Well, the church janitor, Ted, who happens to be in my Tom's accountability group, showed up at the church that same night to clean after the VanSipkema funeral. There was a huge mess in the basement from the crumb cake that Lois DeJonge had baked, brought to the funeral and promptly dropped on the floor when one of the high heels she was wearing got caught on the extension cord that was hooked up to the electric punch bowl that Brother Westra had designed and is now trying to market. Crumb cake and red fruit punch make quite the mess. So anyways, Ted the Janitor -- well - he saw some things. Some things that I really wish he hadn't. Some things that make it very difficult for me to see him in church, especially when I am wearing my denim jumper with the fall leaves on it. It has side slits. And I was wearing it on that fateful night. For a while.

Now fast forward almost 2 years. Tom and I have been in counseling for quite some time, have been to three Marriage Encounter weekends and are doing amazingly well, considering. And I am ready to move on from this. I no longer sing in our church choir, though. I felt it was best for me to step down and not serve in such an "up front" position in our church. My blogging ministry, however, will continue for as long as God wills it.

On a side note, I do not believe that a funeral is an appropriate place for an electric punch bowl. Pray with me ladies, as I consider how to confront Brother Westra on this matter. I do believe that these things are best done face to face.

Blessings to you from a fallen sister who has risen up again!

Praise Him!
Bonnie

5 comments:

Anonymous said...

Bonnie:
It is such a blessing to see you back in your ministry. You truly are a gifted servant of the Lord. I'm sure there are many women at the 172nd Reformed Church that have had their eye on that filandering music director, but I say your story will touch their hearts and lead them right home to bake a tuna casserole for their dear, sweet husband. Now, my Marty, he's allergic to tuna, so I always substitute chicken.

The Lord will give you the words for Brother Westra and his electric punch bowl. It seems it would be more appropriately used at a Fall Harvest Party. It may have not even been an issue if that Lois DeJonge hadn't been wearing her 5 inch stilletos to church again (probably trying to get the music directors eye).

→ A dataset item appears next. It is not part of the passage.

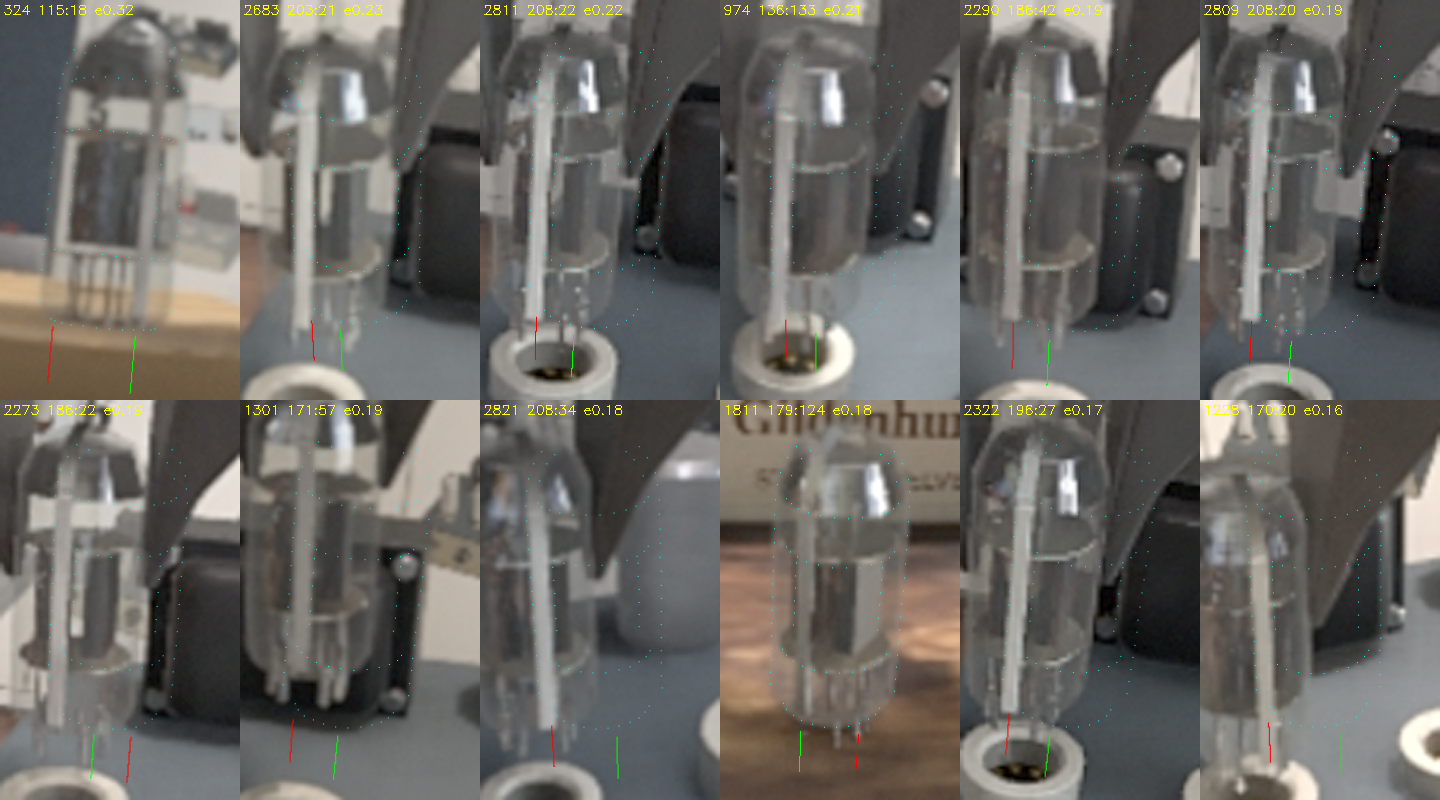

Well dear, I have tulip bulbs to plant and banana bread in the oven. The kids should be getting of the bus any minute.

On a final note, I appreciated your post on those dreadful girls from Hollywood. I agree, a month in Hudsonville would rock their world. We've eliminated TV from the home, too much negative influence from the media. All those gals giving multiple births and all and then exploiting the poor kids on TV. My Tammy and I are now wearing ankle length skirts with our fall leaf print turtlenecks, after all you don't want to cause one to stumble.

Toodaloo, Carol VanHekken

Westrata said...

Don't knock the punch bowl! I'll be King of QVC soon.

Oh, and make sure you are wearing rubber soled shoes when using the bowl or you may feel a slight tingle when spooning up the sherbet&7up mix. I'm working on an upgrade for this "problem" people keep bring up (lawyers mostly).

Bonnie said...

Carol - thank you for your encouraging words as I start anew with my ministry of blogging.

Brother Westra - pride goeth before a fall.

Roshi Doshi said...

Bonnie - may the Lord bless you all your days. And may you never run out of Dutch Sangria. Your husband Tom sounds like a stick in the mud however and whatever happened the music director. Did he step down from his "up front" position or does he prefer other positions now...?

Westrata said...

I'll be trying out the updated punchbowl with the family this Weekend (Thanksgiving - cranberry juice and 7-Up, maybe sneak in a little of the fermented juice to keep them happy).

In your profile it sounds like Tom is the music director (at least the choir director). So was the affair not really an affair but you getting caught by the janitor?

BTW -
I love the jumper with the side slit. Always look forward to seeing you in it (Don't tell Tom!).